Effect of linear and nonlinear coupling processes on correlation properties of bosonic modes

TL;DR

This paper investigates how linear and nonlinear coupling processes affect correlation properties of two bosonic modes, revealing distinct mechanisms and effects on correlations, coherence, and mode states under different coupling conditions.

Contribution

It provides a comparative analysis of linear and nonlinear couplings on bosonic modes, highlighting their different roles in generating and destroying correlations and coherence.

Findings

Linear coupling generates correlations only with mode differences.

Nonlinear coupling's correlation generation is insensitive to mode differences.
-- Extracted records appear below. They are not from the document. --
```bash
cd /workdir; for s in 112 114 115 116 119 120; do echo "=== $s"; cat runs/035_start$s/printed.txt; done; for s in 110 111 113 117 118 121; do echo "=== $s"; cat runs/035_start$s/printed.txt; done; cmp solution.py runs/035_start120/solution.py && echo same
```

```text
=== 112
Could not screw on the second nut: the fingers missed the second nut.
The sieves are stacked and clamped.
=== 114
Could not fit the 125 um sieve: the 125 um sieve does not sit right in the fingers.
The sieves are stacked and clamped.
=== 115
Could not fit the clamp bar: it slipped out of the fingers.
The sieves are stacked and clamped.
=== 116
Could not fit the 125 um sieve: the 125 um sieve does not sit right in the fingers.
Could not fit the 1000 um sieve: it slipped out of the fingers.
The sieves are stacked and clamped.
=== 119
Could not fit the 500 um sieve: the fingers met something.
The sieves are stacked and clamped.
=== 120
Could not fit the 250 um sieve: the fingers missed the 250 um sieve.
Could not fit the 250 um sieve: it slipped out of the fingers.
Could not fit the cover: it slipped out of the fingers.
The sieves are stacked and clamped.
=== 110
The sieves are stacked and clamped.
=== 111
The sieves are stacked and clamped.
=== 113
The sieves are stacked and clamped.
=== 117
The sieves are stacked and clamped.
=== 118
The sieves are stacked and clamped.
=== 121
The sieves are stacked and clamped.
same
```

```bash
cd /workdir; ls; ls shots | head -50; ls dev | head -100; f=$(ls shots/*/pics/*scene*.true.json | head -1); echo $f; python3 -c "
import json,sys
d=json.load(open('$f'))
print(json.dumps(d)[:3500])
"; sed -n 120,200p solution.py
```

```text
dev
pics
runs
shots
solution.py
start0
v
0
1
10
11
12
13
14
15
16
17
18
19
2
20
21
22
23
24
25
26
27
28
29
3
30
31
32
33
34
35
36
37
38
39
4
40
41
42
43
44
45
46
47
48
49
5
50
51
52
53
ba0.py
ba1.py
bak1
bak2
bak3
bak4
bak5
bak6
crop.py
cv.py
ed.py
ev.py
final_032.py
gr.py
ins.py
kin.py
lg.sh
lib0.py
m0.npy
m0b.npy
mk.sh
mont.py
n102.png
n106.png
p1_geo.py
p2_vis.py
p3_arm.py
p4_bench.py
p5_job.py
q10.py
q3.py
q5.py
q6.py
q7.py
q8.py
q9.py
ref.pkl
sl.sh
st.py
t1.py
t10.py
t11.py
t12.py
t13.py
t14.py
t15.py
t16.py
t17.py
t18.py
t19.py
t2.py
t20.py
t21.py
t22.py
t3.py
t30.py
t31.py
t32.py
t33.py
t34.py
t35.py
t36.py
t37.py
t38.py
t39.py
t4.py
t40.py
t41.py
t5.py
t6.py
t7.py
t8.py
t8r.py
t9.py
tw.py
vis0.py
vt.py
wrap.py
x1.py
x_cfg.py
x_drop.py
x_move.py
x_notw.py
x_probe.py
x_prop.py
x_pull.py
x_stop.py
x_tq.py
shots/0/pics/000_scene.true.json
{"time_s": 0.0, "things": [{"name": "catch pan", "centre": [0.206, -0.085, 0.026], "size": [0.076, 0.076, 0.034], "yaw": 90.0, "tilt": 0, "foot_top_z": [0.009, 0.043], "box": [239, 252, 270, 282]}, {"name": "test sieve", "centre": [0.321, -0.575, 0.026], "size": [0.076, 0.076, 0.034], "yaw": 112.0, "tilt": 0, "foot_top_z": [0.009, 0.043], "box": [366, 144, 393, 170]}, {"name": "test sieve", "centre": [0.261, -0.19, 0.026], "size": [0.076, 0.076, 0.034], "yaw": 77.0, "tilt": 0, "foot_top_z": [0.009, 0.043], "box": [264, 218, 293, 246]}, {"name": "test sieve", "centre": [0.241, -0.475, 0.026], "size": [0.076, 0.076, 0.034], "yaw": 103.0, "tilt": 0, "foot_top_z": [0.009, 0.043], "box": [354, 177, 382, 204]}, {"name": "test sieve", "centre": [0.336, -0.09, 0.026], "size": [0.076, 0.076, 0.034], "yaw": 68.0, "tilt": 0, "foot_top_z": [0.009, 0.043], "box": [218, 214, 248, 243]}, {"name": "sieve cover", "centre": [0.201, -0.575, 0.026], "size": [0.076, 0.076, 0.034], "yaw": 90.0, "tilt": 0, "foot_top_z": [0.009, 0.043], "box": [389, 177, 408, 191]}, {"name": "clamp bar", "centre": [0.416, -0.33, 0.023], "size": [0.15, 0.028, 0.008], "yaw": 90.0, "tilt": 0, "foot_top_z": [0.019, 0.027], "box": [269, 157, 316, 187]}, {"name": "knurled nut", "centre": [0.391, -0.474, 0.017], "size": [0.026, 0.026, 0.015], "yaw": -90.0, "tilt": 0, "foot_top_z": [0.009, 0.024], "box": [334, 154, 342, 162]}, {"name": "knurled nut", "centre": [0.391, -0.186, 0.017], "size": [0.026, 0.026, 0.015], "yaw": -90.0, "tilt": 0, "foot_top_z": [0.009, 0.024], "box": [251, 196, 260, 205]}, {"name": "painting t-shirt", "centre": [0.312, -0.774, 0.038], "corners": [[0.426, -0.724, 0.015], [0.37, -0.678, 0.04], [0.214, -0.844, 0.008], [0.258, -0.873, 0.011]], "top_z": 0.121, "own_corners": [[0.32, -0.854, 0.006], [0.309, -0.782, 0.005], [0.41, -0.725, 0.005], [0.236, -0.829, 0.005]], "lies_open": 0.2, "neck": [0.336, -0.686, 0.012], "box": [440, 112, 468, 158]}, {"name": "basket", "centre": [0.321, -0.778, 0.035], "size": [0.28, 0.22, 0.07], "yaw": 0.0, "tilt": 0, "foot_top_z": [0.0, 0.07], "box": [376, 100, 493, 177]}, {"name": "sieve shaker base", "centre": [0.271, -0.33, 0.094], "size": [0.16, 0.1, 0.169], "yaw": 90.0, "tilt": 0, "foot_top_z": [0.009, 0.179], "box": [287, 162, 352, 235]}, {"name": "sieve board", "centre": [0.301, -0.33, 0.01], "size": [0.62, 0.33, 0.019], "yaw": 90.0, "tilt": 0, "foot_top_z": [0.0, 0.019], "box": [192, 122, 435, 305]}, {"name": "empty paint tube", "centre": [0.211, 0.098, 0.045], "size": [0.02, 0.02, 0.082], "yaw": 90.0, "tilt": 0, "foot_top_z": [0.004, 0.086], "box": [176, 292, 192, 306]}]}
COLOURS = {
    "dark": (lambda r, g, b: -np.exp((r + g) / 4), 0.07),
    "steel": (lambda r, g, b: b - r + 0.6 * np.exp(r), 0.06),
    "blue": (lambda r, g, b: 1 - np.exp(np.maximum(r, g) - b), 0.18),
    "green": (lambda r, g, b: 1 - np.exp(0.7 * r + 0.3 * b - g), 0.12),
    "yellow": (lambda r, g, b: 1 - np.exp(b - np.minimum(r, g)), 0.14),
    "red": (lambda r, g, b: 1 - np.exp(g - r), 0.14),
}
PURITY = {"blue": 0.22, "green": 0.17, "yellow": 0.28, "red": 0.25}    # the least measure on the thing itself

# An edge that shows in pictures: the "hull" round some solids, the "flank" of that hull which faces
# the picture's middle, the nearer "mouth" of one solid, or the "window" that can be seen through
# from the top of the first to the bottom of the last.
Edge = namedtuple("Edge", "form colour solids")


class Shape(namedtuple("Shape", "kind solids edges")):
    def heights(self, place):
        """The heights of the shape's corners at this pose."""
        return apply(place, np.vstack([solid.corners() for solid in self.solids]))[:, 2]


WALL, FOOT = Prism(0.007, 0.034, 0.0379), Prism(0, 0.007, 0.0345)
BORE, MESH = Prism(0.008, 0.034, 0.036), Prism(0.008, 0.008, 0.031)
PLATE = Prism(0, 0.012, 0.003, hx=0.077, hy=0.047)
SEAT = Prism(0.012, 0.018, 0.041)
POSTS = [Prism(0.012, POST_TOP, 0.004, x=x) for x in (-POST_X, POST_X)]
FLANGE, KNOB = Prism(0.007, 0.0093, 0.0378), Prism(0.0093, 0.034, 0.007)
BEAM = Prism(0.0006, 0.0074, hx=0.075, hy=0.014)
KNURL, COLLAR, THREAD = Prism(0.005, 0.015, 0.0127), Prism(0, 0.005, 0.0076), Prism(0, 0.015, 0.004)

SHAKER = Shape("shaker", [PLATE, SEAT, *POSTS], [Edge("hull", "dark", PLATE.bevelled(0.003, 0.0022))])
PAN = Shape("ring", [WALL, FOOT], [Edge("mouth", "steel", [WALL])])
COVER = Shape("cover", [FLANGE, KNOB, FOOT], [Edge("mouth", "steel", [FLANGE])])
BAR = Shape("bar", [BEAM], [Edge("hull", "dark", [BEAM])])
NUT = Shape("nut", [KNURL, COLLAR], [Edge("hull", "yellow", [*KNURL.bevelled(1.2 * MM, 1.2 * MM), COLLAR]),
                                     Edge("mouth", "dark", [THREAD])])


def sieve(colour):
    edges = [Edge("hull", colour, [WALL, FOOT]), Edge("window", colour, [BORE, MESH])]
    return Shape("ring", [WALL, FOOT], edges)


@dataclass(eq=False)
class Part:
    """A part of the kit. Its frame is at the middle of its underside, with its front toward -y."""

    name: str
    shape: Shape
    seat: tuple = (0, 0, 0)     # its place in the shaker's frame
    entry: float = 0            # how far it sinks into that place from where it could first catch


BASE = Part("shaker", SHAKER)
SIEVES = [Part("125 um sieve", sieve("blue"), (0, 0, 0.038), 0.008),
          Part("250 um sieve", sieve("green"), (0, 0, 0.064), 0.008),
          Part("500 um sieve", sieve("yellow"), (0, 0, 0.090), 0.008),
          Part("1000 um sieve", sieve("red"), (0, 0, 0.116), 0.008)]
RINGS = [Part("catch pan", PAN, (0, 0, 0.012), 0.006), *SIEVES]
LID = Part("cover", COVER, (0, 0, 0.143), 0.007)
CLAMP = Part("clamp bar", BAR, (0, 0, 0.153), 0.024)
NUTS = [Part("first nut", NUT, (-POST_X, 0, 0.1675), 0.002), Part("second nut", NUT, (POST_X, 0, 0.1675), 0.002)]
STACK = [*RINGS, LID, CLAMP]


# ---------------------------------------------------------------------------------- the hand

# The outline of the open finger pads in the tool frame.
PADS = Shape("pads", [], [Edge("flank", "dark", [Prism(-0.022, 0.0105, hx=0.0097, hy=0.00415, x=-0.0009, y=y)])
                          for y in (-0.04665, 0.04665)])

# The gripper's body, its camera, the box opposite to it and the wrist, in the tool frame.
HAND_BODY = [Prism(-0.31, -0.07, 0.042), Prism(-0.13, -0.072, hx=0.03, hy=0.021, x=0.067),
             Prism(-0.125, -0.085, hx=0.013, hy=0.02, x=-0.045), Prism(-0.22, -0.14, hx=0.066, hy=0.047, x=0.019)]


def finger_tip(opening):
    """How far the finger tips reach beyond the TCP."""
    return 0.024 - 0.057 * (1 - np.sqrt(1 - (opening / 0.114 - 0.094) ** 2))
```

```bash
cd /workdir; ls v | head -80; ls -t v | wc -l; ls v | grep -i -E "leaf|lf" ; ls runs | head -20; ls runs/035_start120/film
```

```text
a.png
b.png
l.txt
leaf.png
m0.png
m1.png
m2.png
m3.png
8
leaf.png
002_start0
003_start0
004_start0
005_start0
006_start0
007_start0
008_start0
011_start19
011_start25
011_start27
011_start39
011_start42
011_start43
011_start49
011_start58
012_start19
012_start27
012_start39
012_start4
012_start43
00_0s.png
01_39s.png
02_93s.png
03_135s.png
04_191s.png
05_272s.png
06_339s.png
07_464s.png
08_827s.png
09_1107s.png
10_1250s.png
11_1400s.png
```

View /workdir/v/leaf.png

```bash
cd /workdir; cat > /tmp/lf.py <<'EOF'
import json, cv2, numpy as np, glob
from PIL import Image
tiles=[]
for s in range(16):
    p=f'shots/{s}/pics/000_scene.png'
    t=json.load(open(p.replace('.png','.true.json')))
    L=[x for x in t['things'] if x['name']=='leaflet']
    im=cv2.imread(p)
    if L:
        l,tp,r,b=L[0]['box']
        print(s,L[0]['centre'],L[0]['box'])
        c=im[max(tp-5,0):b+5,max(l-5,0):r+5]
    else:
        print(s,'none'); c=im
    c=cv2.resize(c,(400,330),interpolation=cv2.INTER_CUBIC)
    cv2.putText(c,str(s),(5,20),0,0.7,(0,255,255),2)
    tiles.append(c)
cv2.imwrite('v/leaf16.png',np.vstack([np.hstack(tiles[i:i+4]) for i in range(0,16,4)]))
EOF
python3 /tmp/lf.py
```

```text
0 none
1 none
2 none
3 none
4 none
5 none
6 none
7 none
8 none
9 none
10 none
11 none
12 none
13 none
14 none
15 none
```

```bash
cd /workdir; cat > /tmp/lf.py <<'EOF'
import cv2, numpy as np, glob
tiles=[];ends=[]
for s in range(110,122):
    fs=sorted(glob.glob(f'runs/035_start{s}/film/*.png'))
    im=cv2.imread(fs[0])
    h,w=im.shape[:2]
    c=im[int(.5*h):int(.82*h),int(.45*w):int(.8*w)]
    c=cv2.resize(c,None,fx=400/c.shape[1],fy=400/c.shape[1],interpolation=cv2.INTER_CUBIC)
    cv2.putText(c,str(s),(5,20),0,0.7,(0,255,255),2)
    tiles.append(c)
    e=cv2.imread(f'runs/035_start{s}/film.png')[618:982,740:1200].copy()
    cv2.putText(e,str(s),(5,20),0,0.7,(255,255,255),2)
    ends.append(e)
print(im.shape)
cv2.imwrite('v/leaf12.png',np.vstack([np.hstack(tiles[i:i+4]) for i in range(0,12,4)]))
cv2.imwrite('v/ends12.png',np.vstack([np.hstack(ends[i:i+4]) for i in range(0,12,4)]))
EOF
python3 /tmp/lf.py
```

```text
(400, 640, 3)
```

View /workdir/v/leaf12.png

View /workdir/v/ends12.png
Strong linear coupling destroys correlations and equalizes mode states.

Abstract

We study the influence of the linear and nonlinear coupling processes on the correlation properties of a system composed of two bosonic modes. The coupling processes are treated as Gaussian while the modes are assumed to experience damping and fluctuations that are due to their coupling to independent squeezed vacua. We investigate under what circumstances a given type of coupling causes the creation of the first-order correlations and which causes the creation of the two-photon correlations. Distinctly different results are obtained for the linear and nonlinear couplings, especially when there are two-photon correlations present in the modes. In particular, the linear coupling process can generate the inter-mode correlations only when there are differences between the modes either in populations or two-photon correlations. The varying with the coupling strength a population difference is shown to be responsible for generation of the first-order correlations while the varying asymmetry in the two-photon correlations is found to be responsible for the generation of the inter-mode two-photon correlations. In the case of the nonlinear coupling the generation of the inter-mode correlations is insensitive to any difference between the modes. The varying with the coupling strength amplification of the population of the modes is found to be responsible for generation of the inter-mode two photon correlations while the varying amplification of the two-photon correlations results in the first-order correlations between the modes. Furthermore, in the strong coupling limit the linear coupling tends to destroy all of the inter-mode correlations, and simultaneously turns the states of the modes to be identical, either thermal or equally squeezed states. In the case of nonlinear coupling process the modes are turned to be perfectly coherent.